Aunque sus objetos no eran valiosos, eran lo que les había sostenido durante el último año, y se habían encariñado con ellos.
Después de empacar, Klaus guardó todo en su anillo espacial.
Luego se dirigieron hacia la ciudad.
Después de una hora caminando y charlando, llegaron a las puertas de la ciudad y usaron la insignia de identidad de Klaus para entrar.
Cuando Klaus mostró la insignia a los guardias, sus expresiones cambiaron a sorpresa.
Klaus no pudo evitar sonreír.
Como era de esperar, su identificación tuvo un efecto diferente.
Los guardias ni siquiera le pidieron que se quitara las gafas de sol y la gorra.
Simplemente los dejaron pasar.
Klaus y su madre caminaron un poco más hasta llegar a un pequeño parque con un banco.
Se sentaron, y Klaus llamó al número que el gerente le había dado.
Unos minutos después, un automóvil se detuvo junto al parque.
Un joven salió y los saludó.
—Señor Klaus, soy del Banco de la Reserva Real de Oro.
Estoy aquí para recogerlos y llevarlos a su nuevo hogar —dijo, abriendo la puerta del coche para ellos.
Klaus asintió en reconocimiento y llevó a su madre al automóvil.

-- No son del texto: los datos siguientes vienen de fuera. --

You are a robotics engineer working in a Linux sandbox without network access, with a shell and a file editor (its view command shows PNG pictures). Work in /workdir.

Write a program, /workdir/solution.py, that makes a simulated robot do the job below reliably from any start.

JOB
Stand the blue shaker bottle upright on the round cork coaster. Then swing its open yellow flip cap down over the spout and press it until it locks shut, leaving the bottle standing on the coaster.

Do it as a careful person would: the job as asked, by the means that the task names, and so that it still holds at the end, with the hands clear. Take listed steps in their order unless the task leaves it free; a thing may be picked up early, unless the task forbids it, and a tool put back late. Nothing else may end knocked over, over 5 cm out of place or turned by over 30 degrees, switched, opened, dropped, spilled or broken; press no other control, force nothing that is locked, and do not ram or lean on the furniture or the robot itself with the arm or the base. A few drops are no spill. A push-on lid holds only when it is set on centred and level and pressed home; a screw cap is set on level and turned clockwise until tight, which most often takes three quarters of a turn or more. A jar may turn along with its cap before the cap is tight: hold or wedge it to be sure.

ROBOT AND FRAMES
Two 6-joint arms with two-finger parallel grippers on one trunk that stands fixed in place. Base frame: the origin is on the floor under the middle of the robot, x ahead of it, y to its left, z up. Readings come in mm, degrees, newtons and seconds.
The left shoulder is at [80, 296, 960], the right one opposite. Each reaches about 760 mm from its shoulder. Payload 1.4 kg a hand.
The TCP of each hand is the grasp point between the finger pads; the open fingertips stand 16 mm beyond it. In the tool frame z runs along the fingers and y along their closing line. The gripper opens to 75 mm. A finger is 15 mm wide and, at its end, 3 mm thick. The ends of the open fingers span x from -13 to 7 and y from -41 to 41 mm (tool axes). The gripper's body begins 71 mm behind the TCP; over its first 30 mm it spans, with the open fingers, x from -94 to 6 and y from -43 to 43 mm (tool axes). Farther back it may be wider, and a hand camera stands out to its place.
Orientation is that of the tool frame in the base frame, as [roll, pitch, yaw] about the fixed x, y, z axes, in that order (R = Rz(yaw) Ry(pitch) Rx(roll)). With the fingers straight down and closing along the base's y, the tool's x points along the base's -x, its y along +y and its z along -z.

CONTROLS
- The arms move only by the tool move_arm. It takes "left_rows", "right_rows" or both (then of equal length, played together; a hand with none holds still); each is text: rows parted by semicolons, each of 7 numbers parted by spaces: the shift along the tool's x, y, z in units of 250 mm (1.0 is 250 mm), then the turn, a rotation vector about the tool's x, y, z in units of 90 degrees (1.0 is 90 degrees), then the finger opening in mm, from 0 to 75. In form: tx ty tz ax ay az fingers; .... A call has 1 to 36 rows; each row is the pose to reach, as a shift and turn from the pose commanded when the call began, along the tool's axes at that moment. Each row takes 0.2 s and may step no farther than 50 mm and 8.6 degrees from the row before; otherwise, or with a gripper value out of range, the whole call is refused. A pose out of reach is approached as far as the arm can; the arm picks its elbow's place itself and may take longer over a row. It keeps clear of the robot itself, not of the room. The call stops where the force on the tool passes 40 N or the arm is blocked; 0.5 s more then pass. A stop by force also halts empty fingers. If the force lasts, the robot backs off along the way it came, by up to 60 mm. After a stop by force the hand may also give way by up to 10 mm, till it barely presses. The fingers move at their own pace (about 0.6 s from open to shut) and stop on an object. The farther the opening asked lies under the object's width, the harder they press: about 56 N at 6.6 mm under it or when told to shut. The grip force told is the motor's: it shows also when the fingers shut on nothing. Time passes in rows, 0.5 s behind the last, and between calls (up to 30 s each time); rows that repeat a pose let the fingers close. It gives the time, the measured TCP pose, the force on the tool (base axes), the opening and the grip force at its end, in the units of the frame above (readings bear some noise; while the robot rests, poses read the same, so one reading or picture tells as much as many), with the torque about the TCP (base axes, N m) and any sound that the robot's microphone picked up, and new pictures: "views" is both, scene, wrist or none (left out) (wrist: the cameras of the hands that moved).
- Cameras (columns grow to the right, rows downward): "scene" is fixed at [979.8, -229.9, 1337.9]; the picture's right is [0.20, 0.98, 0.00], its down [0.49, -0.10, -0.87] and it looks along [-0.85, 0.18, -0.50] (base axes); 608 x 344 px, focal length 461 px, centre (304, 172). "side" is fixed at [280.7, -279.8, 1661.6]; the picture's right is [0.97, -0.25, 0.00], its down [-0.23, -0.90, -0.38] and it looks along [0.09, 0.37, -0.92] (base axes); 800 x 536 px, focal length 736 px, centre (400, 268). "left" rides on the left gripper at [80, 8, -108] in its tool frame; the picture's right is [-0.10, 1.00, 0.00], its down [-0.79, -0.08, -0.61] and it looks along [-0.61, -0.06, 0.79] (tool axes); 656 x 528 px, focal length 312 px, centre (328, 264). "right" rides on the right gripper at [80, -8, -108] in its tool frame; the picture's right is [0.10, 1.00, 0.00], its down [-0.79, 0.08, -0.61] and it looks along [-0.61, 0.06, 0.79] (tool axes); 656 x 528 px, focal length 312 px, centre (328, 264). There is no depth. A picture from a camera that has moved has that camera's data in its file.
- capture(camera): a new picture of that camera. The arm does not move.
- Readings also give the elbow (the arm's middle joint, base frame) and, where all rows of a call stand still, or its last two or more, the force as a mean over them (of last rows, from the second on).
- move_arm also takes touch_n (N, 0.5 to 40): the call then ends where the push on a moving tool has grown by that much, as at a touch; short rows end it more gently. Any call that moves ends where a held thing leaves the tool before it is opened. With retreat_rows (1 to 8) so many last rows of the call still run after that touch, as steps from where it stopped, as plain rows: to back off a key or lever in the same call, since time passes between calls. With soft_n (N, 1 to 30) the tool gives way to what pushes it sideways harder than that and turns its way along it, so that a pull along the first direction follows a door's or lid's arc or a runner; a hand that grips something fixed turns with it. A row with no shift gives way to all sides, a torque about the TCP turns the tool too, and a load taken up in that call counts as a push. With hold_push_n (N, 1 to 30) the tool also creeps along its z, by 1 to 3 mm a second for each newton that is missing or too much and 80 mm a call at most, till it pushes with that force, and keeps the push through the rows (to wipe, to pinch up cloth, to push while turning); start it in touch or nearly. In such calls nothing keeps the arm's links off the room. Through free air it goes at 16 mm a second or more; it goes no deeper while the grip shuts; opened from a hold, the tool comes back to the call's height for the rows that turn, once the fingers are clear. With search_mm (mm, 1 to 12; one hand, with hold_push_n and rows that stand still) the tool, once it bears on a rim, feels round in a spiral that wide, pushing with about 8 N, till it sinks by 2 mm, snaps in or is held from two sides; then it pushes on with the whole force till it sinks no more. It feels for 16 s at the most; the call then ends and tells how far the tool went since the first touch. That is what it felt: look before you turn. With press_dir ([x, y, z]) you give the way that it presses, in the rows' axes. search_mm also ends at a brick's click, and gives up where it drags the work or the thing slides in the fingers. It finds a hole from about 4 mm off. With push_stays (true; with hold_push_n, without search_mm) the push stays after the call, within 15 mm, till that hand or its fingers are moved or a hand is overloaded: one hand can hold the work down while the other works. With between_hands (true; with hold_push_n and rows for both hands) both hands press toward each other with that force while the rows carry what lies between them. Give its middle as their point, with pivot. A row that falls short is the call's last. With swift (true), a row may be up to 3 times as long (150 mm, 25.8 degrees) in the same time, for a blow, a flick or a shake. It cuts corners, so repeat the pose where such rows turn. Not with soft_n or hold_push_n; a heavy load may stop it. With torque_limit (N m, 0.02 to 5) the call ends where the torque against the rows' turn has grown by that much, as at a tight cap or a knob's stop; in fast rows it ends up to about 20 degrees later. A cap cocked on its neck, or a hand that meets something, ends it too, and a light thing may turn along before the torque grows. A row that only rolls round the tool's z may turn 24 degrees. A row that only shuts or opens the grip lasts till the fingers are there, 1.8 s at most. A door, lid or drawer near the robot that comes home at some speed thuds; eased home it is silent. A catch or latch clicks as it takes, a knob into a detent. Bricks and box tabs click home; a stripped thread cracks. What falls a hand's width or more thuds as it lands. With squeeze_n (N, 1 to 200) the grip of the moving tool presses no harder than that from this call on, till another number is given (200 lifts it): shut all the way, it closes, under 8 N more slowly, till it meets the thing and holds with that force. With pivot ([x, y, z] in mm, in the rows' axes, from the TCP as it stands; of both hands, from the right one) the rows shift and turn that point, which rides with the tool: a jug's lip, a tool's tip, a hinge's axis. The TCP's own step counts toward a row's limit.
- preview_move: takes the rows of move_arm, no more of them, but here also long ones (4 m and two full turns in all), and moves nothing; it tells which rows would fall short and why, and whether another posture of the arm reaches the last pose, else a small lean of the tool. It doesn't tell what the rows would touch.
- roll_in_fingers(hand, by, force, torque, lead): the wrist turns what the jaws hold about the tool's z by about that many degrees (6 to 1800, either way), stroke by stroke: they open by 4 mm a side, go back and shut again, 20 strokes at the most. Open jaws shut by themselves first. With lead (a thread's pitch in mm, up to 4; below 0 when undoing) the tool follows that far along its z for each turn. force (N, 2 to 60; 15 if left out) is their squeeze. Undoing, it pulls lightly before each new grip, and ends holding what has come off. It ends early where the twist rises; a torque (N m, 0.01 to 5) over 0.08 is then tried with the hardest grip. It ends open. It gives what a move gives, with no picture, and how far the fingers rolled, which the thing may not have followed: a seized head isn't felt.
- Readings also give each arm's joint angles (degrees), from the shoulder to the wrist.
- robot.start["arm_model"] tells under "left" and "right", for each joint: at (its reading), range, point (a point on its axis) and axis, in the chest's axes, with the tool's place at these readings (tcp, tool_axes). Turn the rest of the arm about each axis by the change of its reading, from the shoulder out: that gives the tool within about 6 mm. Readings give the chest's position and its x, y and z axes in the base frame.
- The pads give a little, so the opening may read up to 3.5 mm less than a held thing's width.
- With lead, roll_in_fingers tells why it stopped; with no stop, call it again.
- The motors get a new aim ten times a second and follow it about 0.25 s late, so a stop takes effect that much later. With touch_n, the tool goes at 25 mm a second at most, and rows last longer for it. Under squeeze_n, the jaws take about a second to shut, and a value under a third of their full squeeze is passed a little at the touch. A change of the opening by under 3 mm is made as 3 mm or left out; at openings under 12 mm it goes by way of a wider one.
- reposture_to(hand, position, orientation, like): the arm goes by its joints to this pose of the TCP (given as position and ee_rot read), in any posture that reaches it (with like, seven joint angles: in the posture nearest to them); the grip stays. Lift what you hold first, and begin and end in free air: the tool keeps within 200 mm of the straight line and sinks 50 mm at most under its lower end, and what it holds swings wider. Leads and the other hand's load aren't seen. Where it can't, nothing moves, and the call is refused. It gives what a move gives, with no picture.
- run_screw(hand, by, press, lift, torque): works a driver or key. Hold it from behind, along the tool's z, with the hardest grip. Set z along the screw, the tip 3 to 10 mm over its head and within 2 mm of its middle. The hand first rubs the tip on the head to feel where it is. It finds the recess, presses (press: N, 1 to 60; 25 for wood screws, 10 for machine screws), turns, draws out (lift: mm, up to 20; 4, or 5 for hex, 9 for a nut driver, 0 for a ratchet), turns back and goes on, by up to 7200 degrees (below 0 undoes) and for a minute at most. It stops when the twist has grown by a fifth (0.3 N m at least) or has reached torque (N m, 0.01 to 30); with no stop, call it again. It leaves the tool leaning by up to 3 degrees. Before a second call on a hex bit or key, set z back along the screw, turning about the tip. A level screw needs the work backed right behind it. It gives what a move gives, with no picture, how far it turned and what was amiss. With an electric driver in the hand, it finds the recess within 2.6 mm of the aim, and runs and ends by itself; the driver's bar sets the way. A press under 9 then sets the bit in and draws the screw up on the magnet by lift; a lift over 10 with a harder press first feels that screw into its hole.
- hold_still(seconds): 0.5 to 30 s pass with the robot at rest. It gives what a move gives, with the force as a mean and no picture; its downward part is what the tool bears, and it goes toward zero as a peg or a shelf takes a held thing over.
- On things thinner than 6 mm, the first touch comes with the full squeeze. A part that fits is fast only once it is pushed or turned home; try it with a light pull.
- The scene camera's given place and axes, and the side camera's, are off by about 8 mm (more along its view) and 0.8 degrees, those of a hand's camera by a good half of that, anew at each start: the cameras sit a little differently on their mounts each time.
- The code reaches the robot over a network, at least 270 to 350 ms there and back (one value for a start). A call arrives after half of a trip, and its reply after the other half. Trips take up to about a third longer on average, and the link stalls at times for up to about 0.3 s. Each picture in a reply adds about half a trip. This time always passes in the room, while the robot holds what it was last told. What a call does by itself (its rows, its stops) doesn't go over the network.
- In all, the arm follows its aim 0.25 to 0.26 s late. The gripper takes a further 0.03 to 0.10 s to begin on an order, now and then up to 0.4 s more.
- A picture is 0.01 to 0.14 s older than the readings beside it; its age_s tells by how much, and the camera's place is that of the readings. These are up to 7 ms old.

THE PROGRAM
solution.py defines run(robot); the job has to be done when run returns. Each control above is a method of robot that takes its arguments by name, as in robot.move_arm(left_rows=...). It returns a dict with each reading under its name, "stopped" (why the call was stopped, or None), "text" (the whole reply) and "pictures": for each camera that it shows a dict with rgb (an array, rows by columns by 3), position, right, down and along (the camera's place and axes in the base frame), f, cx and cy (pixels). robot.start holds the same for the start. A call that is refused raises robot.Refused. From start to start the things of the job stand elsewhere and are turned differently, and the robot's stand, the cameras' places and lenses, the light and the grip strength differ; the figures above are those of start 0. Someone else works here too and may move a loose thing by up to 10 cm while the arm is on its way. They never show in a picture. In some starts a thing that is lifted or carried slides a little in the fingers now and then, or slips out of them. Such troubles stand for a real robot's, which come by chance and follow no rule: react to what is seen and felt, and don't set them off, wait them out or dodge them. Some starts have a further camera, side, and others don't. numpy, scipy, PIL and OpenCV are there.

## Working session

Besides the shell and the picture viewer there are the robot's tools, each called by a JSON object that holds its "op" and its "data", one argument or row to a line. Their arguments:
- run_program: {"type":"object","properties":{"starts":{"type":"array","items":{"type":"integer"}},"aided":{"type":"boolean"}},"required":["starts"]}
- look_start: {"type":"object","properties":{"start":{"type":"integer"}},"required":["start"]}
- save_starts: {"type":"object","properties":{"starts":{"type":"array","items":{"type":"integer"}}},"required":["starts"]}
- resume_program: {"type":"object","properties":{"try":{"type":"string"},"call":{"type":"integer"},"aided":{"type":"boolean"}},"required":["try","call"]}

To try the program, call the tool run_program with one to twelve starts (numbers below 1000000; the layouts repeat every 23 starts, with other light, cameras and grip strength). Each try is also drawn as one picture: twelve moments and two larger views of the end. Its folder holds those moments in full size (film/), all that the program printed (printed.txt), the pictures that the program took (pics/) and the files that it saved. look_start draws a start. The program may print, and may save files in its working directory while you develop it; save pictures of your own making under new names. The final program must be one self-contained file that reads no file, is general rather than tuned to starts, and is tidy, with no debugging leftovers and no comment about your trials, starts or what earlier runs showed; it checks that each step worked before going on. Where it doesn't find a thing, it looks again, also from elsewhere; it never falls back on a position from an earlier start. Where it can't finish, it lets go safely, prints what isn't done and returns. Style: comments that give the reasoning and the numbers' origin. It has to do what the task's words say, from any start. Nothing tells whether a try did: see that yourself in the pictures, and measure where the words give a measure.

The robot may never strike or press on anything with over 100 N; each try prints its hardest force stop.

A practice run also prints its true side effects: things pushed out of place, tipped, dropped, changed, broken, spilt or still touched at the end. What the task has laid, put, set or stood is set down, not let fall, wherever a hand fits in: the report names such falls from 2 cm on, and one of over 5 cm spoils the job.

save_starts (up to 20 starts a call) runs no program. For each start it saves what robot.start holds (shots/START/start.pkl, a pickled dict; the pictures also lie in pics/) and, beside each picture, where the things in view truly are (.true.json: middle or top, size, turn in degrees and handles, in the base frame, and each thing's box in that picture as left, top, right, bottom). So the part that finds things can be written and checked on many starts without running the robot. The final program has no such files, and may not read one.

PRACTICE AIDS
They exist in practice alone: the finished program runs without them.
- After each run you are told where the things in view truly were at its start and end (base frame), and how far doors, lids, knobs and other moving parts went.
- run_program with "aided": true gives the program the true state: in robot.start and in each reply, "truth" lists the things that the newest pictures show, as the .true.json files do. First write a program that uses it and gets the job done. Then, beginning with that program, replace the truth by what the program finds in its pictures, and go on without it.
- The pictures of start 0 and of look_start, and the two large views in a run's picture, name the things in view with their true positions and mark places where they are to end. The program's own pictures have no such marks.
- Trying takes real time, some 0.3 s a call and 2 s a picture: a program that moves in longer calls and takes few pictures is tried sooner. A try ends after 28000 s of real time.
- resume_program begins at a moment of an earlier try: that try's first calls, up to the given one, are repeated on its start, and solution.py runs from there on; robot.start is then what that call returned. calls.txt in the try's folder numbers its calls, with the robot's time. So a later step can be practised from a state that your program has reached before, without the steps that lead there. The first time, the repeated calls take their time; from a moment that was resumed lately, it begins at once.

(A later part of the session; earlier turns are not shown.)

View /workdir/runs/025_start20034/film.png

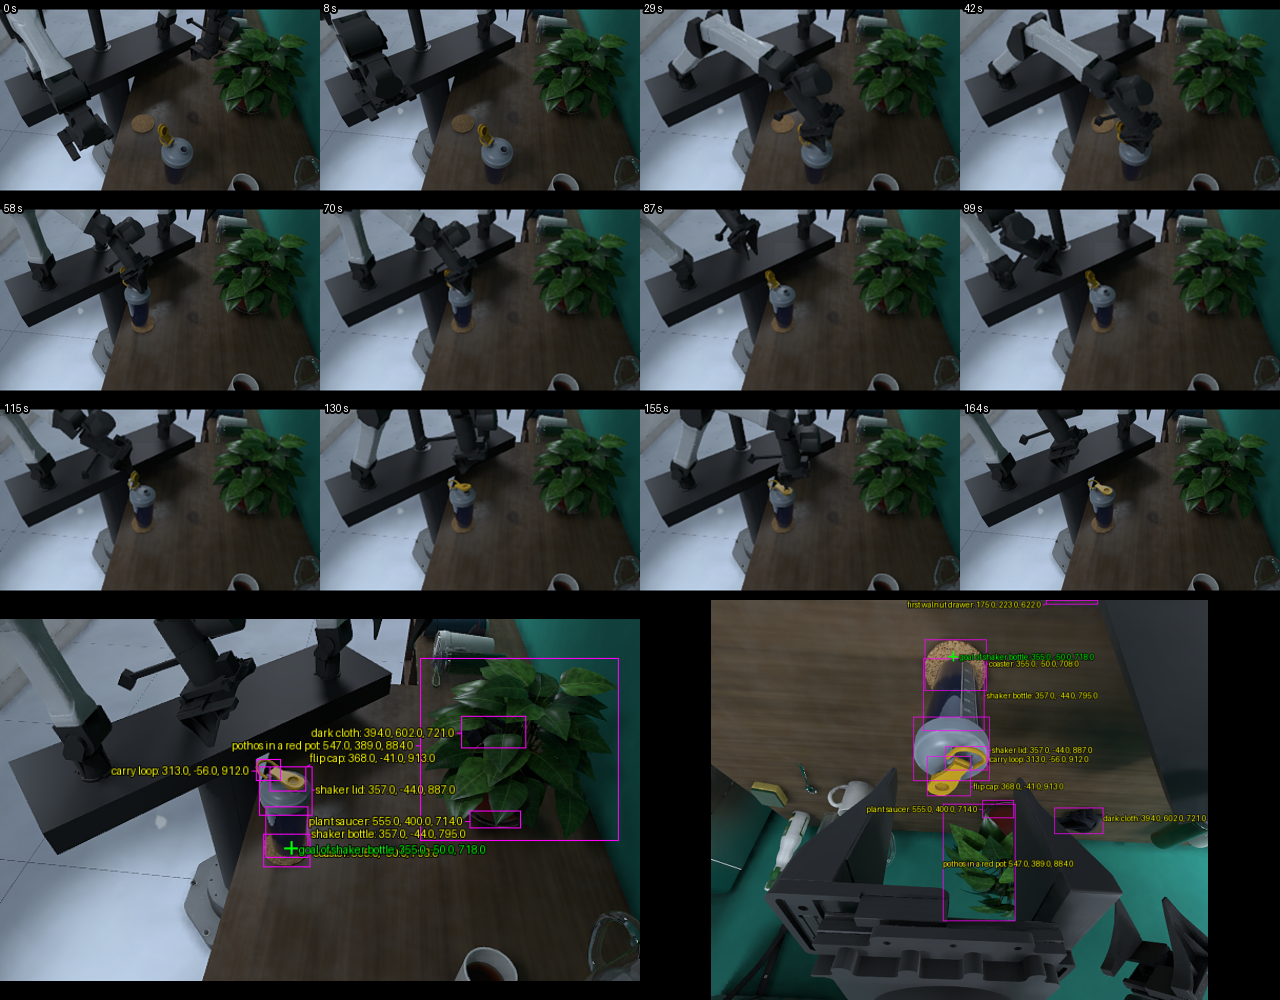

El vehículo se alejó rápidamente, dejando atrás el barrio marginal.
Klaus miró a su madre y sonrió, sintiendo una ola de alivio y felicidad.
Sus vidas finalmente estaban dando un giro para mejor.
Después de aproximadamente una hora de conducción, llegaron a una gran mansión con una majestuosa puerta.
Cuando las puertas se abrieron, revelaron un camino ancho y embaldosado bordeado de exuberantes flores.
El coche atravesó la entrada, y después de cinco minutos de conducción lenta, la mansión apareció a la vista.
Era una pequeña mansión, similar a lo que Klaus había visto en la proyección, pero verla en persona lo dejó asombrado.
La mansión entera estaba construida completamente de vidrio.
Los vidrios tenían un toque de brillo de diamante en ellos.
Sin embargo, aunque la casa estaba construida con vidrio, no eran para nada frágiles.
Son vidrios duraderos hechos de material rarísimo que puede soportar un ataque incluso de un monstruo de Nivel 7.
Desde las paredes hasta el techo, todo está construido con material de la mejor calidad.
Si Klaus hubiera preguntado, le habrían dicho que la casa vale más de mil millones de monedas de oro.
El coche se detuvo frente a la entrada principal, y el joven del Banco de la Reserva Real de Oro abrió la puerta para ellos.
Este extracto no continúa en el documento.